Un bal d’étudians : les jeunes filles sont assez modestement mises ; leurs cavaliers dansent avec cette grâce et cette agilité merveilleuse qui n’appartiennent qu’aux jeunes Français. »

A la Chambre : Higginson est placé parmi les membres du corps diplomatique. Il remarque que quelques députés écrivent des lettres, mais il ne voit pas de journaux. Le bruit est égal à celui qu’on entend au Congrès à Washington, sauf qu’on ne bat pas des mains pour appeler les pages. Quand les députés s’excitent on se croirait dans la cage des lions.

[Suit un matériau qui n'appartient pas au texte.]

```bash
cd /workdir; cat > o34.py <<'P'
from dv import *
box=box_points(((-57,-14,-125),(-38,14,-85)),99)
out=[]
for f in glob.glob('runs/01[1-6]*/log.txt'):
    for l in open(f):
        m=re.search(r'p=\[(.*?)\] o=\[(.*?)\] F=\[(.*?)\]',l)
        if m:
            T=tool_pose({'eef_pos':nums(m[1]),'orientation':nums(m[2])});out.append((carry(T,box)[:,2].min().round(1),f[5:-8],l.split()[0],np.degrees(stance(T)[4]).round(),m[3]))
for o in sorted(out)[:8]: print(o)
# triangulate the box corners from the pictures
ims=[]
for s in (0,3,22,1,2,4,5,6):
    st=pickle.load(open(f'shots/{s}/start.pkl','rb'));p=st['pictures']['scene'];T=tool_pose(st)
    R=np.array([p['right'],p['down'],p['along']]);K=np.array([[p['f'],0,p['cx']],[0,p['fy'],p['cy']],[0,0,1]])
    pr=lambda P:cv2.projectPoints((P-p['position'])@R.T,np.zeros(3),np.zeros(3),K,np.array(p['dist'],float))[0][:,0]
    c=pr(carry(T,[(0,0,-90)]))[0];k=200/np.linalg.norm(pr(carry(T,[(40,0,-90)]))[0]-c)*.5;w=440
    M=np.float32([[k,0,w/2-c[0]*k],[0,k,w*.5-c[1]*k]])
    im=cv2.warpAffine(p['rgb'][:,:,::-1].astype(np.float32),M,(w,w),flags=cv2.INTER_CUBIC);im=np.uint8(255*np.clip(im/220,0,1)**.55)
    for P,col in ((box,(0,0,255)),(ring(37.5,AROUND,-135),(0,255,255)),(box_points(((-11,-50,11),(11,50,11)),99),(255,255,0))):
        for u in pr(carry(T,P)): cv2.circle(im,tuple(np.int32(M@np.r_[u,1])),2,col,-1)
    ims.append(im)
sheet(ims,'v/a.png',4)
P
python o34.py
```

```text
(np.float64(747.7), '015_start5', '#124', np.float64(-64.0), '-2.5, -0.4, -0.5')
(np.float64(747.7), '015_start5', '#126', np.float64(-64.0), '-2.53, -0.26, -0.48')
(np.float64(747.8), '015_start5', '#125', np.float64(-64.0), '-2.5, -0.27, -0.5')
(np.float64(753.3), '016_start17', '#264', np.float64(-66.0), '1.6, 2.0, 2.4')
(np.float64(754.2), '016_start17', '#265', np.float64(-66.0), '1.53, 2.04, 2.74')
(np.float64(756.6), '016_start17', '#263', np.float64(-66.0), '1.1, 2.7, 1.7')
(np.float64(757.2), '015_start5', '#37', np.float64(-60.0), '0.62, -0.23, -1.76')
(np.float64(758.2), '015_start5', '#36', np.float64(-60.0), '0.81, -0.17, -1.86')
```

Le président sonne, et rétablit le calme ; s’il mettait son chapeau la séance serait suspendue. Tout cet orage est provoqué par le général Borel, un gros homme, à face rouge, toujours à moitié ivre, assurent les radicaux, qui se tient les bras croisés, prêt, dirait-on, pour un coup d’État. A première vue on découvre combien plus profondes qu’en Amérique sont en France les différences entre les partis puisqu’elles concernent ouvertement l’existence même de la république. Il n’y a pas de femmes à la Chambre, même comme spectatrices, mais elles peuvent bien être cachées quelque part. Higginson est surpris de voir les femmes tellement moins au courant des affaires politiques et de tout en général que les hommes. Dans une crémerie où il a pris un bol de « bouillon bourgeois, » à vingt-cinq centimes, la femme qui le servait lui a demandé si l’on parle allemand en Amérique, tandis que son mari connaissait l’histoire de Christophe Colomb, quoiqu’il fût en blouse...

J’en resterai là, sans suivre M. Higginson à la fête donnée au Cirque américain en l’honneur de Jean-Jacques, ni au banquet qui a lieu à Belleville pour célébrer la prise de la Bastille et où le général de Wimpffen reçoit une chaleureuse ovation ; on lui sait gré apparemment d’être venu, car depuis la Commune, l’armée française est tout entière du côté des conservateurs...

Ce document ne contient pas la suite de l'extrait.